I am not really sure if after my Macarons Masterclass I mentioned my homey attempt of recreating these lovely and adorable French pastries. Well, I did and the result wasn’t what I expected. They were flat, footless, chewy… overall, not pretty. I guess my mistake was not mixing the almond flour and egg whites properly, and now that I think about it, they didn’t rest enough as well. Which apparently is a crucial step for the formation of the foot and missing it, didn’t help in achieving the final result. I didn’t take any picture of those embarrassing macarons but I did take a picture of the ones I did couple of weeks ago. They made me proud!

So, what did I do differently? Well, I started with half the ingredients, used my boyfriend to mix part of them (extremely helpful!) and I let them rest properly… I also opened the oven after 4 and 8 minutes so the humidity could escape avoiding unpleasant explosions. Now, they were not all super pretty, but they tasted goooood!
Also, keep in mind, as much as it seems to be an impossible task, they do need to rest 3 or 4 days… they taste heaps better!
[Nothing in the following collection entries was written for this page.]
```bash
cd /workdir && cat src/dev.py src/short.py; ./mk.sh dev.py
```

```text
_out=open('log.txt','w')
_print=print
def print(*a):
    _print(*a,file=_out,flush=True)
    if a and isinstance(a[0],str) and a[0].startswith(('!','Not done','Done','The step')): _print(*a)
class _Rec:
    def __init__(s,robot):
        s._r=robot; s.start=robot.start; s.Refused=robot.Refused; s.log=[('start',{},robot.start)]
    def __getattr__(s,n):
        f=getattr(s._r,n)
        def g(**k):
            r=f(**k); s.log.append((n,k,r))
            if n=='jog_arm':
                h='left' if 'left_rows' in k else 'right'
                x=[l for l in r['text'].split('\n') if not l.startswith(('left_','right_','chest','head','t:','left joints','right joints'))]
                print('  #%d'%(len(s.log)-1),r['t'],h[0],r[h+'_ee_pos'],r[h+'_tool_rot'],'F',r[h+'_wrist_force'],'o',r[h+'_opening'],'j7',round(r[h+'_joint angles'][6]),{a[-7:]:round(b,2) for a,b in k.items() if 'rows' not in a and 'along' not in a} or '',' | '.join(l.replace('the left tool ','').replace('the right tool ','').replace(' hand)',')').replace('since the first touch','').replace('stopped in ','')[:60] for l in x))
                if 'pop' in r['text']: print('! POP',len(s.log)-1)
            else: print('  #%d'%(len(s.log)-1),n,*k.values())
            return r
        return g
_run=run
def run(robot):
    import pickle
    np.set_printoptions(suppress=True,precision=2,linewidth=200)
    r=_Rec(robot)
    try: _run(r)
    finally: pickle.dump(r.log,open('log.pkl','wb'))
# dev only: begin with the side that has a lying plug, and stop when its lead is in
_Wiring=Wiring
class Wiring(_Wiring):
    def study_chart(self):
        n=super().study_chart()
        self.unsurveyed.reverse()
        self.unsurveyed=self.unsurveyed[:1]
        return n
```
Here we go with the recipe and the quantities I used, next step is getting crazy with the ganache. Oh, the picture I have taken was soon after they were assembled so the filling doesn’t look as it should. They were a lot more expressive after few days… Enjoy!
For the Macaron Shell
Ingredients Part 1:
300gr TPT (150gr almond meal & 150gr icing sugar)
60gr Egg Whites (they have to be separated from yolks, out of the fridge for more than 3 days. The more you wait, the better!)
Ingredients Part 2:
150gr Caster Sugar
33gr water
60gr Egg Whites
2gr food colouring (you pick the colour!)
For the Chocolate Ganache:
225gr Thickened Cream
200gr Dark Dark Chocolate
75gr Butter
Step 1 – Making the Ganache:
Chop chocolate to very fine consistency. Chop butter into small cubes. Boil cream and when at temperature, pour 3/4 into the chopped chocolate and leave for few minutes. Start mixing slowly with a spatula, trying not to incorporate air. Once the mixture is shiny and homogenised, pour the remaining cream over the chocolate. Temperature should be no more than 55°. Add butter and mix until incorporated in the chocolate. Wait till cool, cover with clingfilm so there is no air and then place in the fridge to set.
Step 2 – Making the Meringue Shells:
Mix the TPT with egg whites, until you have a smooth paste. Use your boyfriend, it’s quite exhausting and he can be proud of the fact they are actually perfect!
In another bowl, mix caster sugar, water and colour and commence cooking monitoring temperature. Once sugar got to around 100° commence whipping eggs until they reach ‘soft peak’ consistency. When the sugar reaches 118° it’s time to remove from the stove and pour slowly on the still mixing egg whites. Keep going for about 3 minutes, until the meringue is about 50°. Using a spatula, commence incorporating the meringue into the TPT and egg white batter. Work the mix gently from the side to the middle until you reach a homogeneous, shiny texture.
Using a plastic piping bag, pipe the shells onto a baking sheet. You should have a template to make sure your shells have the same size… very important!
Leave macarons outside at room temperature for 15 minutes or until they seem to have formed a skin, or are dry at touch. Cook for 20/25 minutes (forced fan) at 150°. Open the oven gently at minute 4 and 8, to let the humidity escape. Once cooked, let cool on a wire rack.
To create macarons: try to pair the shells so they have the same size. Take the ganache out of the fridge and leave for a minute to reach room temperature. Use a piping bag and then start filling one half of the paired shell generously. Pick up the macaron filled with ganache, and the empty pair in the other and gently close them together.
Put the macarons on a tray and leave in the fridge for at least 24h. It’s hard, but the more you let them rest, the better!
Leave the macarons out before serving, at room temperature they give their absolute best… Let me know how you go!